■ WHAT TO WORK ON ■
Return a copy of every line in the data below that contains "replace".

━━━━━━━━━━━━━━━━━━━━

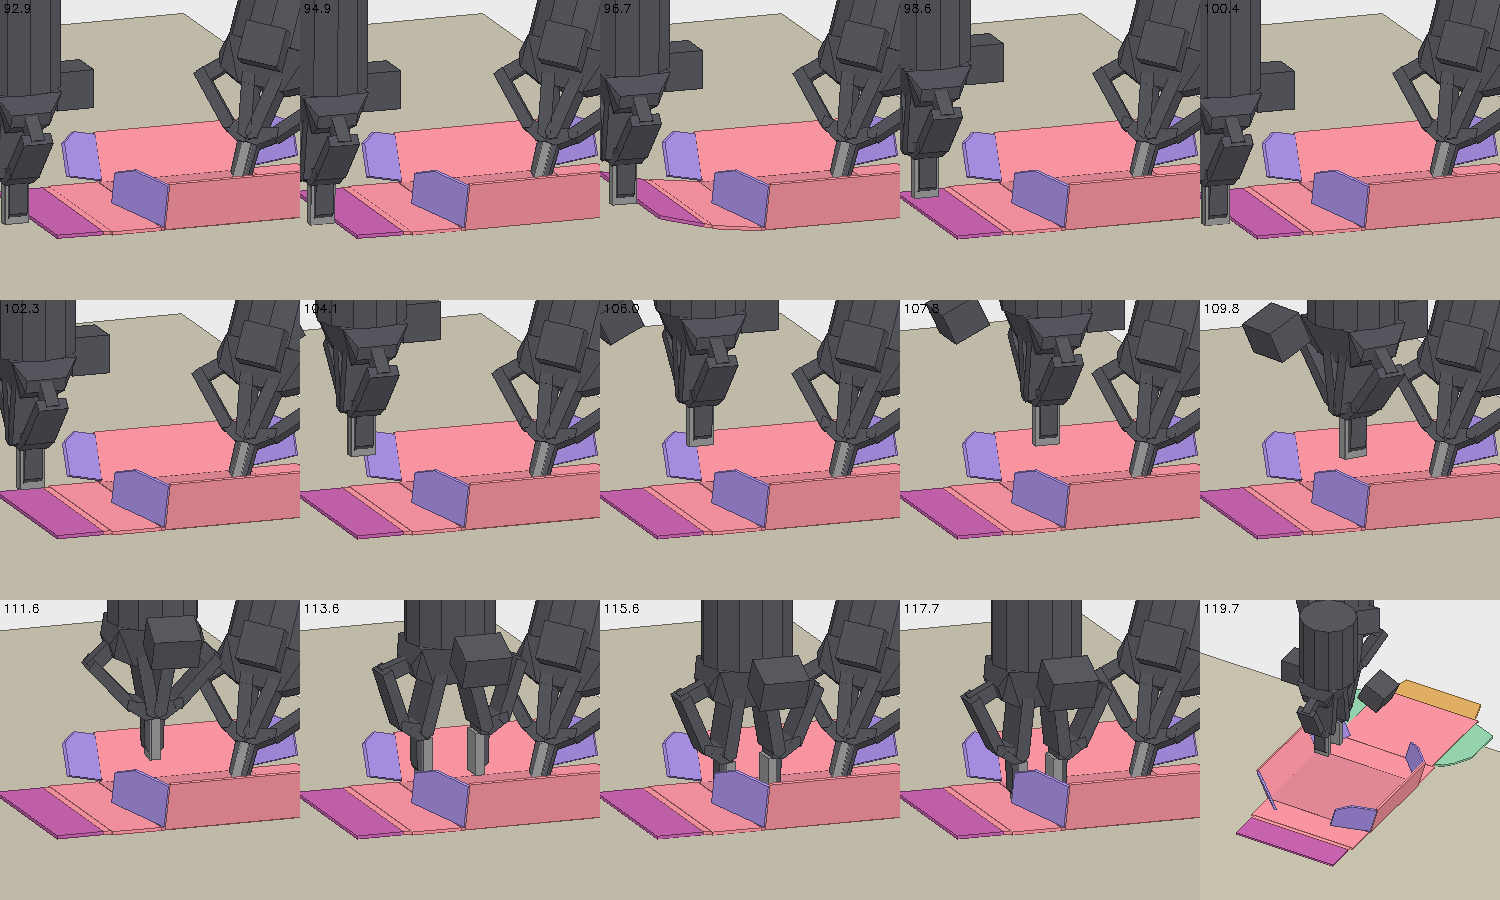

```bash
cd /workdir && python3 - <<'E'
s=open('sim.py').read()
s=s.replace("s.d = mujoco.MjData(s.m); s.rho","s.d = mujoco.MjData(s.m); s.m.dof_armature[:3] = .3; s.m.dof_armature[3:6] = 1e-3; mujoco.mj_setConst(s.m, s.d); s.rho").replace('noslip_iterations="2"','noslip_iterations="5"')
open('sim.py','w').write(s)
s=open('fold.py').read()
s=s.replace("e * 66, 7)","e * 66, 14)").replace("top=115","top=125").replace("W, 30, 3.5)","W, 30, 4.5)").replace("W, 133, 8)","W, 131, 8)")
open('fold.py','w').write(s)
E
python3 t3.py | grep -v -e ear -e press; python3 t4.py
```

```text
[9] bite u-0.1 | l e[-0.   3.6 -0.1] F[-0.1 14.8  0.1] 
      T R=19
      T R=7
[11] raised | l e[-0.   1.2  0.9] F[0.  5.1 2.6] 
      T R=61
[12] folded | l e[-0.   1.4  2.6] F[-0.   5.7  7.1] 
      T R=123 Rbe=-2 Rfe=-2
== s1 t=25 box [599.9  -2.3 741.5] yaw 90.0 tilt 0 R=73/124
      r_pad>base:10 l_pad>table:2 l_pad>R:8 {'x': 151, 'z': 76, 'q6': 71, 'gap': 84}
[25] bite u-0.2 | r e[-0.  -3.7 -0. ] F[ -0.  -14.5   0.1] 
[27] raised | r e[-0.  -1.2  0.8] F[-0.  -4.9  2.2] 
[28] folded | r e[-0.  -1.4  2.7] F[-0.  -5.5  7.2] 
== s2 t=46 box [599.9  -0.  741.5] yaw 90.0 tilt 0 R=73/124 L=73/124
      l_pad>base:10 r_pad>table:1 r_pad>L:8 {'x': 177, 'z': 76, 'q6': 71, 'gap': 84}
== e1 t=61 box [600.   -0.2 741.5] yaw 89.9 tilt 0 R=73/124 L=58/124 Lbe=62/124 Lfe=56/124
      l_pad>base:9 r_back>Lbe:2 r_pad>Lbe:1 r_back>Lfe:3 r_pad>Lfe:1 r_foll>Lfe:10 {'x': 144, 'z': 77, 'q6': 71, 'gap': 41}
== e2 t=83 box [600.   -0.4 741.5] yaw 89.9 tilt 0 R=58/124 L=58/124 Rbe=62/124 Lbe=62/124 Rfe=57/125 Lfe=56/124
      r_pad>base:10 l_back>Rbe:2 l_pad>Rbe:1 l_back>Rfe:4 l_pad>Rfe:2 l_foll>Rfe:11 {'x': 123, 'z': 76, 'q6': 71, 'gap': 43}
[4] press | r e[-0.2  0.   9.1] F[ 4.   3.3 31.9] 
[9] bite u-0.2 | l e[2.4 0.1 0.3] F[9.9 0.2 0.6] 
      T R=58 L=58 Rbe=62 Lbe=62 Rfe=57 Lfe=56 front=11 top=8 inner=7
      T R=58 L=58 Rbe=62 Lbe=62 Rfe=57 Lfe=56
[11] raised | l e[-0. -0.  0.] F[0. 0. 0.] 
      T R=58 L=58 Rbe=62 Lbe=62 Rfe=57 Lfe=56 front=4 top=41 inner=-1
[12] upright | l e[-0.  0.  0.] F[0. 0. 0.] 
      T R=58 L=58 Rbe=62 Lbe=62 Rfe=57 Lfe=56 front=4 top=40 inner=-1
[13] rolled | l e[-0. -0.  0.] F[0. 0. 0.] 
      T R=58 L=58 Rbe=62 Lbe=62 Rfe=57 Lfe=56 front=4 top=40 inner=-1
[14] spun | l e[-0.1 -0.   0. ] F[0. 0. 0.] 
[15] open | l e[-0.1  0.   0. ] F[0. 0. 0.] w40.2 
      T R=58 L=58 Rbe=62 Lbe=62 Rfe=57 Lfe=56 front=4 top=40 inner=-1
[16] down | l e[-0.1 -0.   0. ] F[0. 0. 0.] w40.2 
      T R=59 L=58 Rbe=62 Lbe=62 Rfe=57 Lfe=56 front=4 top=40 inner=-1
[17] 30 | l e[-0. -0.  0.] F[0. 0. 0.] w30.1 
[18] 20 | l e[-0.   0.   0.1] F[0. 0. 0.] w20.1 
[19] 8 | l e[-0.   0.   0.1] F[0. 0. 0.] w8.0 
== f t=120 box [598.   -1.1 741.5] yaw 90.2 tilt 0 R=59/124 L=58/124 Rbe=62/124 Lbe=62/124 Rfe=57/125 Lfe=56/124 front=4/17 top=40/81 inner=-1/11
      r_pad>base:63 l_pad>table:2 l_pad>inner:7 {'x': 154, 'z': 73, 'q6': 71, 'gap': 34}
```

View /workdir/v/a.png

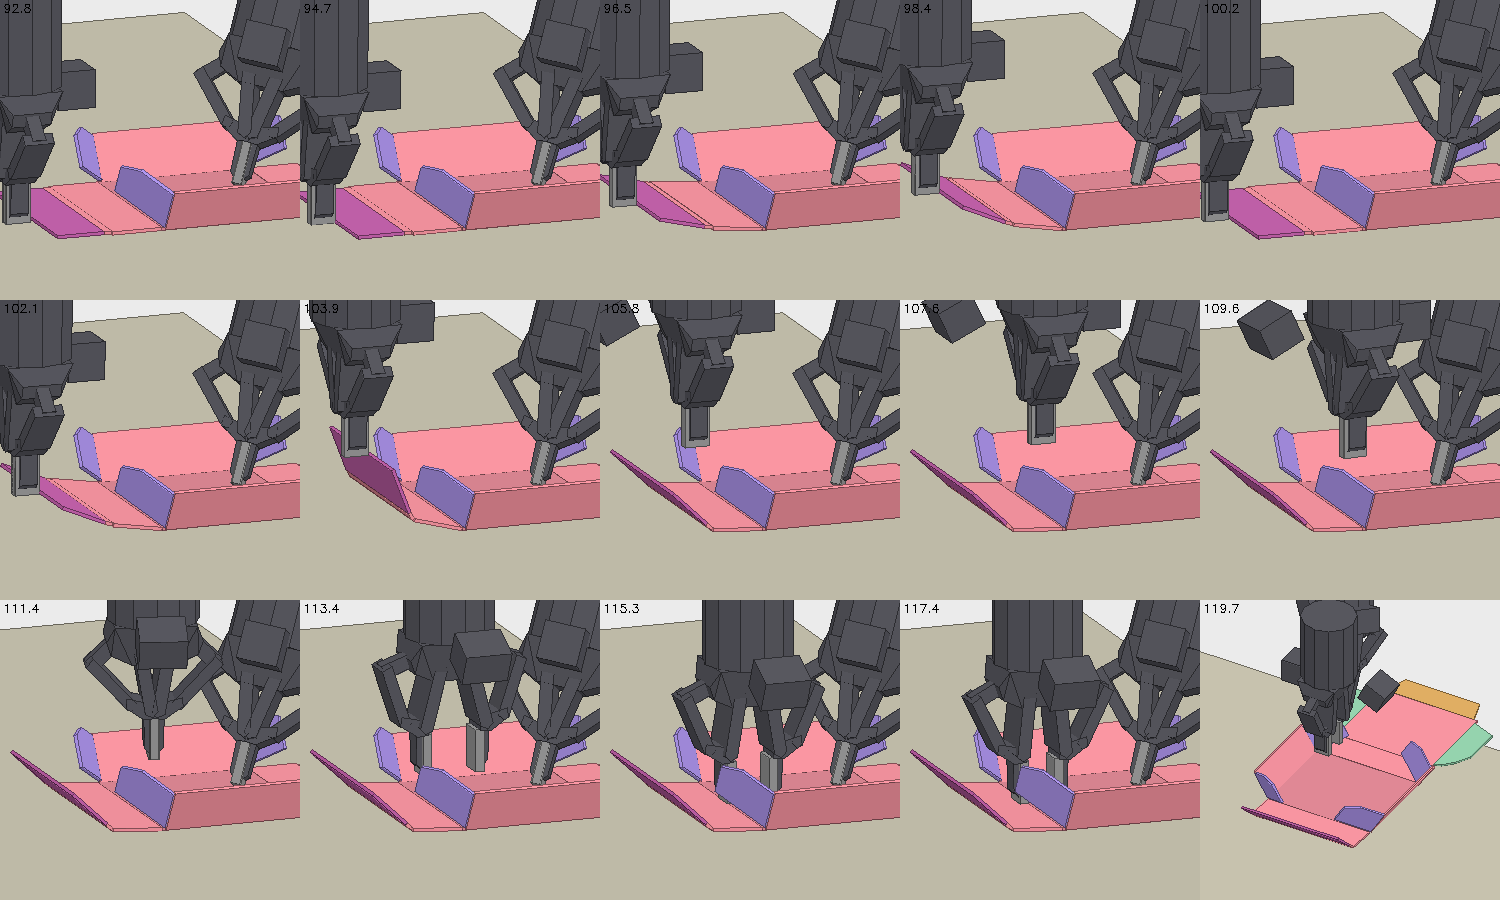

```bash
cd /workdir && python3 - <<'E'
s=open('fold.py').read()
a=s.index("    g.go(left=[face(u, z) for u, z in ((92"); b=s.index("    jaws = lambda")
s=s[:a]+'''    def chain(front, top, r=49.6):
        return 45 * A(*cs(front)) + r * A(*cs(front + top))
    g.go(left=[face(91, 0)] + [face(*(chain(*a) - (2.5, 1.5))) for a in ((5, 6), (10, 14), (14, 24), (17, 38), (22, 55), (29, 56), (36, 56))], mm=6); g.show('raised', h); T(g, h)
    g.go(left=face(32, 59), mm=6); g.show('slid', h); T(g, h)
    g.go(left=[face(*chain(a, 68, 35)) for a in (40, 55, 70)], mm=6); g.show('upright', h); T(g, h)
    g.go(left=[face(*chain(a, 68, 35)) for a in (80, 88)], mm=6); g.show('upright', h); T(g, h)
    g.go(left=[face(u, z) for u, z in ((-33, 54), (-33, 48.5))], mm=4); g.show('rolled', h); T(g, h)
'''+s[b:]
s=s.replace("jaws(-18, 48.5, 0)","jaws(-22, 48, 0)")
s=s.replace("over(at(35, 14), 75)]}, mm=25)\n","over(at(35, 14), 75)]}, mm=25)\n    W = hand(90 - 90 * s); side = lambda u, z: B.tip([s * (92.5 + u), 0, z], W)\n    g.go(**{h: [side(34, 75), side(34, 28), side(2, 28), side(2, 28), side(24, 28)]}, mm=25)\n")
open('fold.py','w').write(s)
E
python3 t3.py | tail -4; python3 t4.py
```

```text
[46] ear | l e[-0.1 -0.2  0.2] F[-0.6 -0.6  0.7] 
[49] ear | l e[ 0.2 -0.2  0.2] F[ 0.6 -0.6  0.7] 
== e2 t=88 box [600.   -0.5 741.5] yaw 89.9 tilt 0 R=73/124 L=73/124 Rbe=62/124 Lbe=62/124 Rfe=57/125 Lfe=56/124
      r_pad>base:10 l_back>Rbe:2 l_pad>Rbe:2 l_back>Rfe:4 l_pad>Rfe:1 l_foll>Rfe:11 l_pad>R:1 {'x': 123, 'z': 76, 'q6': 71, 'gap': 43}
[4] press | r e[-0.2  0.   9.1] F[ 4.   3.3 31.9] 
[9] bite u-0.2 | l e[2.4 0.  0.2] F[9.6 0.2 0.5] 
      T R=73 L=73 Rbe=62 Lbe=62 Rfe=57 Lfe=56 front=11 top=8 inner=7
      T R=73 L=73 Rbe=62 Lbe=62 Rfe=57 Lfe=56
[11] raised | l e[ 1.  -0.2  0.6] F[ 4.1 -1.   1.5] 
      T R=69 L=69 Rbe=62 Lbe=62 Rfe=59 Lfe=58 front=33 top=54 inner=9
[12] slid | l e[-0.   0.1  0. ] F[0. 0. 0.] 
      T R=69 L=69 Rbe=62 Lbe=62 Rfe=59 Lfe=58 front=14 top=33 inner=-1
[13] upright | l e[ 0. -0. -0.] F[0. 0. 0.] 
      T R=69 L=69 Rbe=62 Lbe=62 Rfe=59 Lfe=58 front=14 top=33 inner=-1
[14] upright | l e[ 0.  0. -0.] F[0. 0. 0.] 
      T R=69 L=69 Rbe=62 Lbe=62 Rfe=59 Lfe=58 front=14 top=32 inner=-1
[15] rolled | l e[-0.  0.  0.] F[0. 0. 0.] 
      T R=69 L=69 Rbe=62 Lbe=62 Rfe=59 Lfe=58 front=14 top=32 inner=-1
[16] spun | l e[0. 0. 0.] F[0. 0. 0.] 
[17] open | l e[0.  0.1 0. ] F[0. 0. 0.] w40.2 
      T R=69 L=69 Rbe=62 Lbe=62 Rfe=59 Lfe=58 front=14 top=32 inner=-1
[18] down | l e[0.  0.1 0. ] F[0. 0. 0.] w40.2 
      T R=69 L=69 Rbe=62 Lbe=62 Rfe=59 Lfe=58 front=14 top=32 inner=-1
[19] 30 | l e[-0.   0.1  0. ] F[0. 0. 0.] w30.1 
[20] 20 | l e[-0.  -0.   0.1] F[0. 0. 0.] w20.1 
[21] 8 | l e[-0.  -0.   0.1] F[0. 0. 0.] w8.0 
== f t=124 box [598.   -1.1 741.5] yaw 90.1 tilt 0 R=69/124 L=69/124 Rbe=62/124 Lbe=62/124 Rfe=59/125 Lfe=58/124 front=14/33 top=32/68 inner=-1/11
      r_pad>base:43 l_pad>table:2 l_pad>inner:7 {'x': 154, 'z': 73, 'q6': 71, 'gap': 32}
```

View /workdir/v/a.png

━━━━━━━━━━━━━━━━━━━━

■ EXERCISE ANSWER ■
s=s.replace("s.d = mujoco.MjData(s.m); s.rho","s.d = mujoco.MjData(s.m); s.m.dof_armature[:3] = .3; s.m.dof_armature[3:6] = 1e-3; mujoco.mj_setConst(s.m, s.d); s.rho").replace('noslip_iterations="2"','noslip_iterations="5"')
s=s.replace("e * 66, 7)","e * 66, 14)").replace("top=115","top=125").replace("W, 30, 3.5)","W, 30, 4.5)").replace("W, 133, 8)","W, 131, 8)")
s=s.replace("jaws(-18, 48.5, 0)","jaws(-22, 48, 0)")
s=s.replace("over(at(35, 14), 75)]}, mm=25)\n","over(at(35, 14), 75)]}, mm=25)\n    W = hand(90 - 90 * s); side = lambda u, z: B.tip([s * (92.5 + u), 0, z], W)\n    g.go(**{h: [side(34, 75), side(34, 28), side(2, 28), side(2, 28), side(24, 28)]}, mm=25)\n")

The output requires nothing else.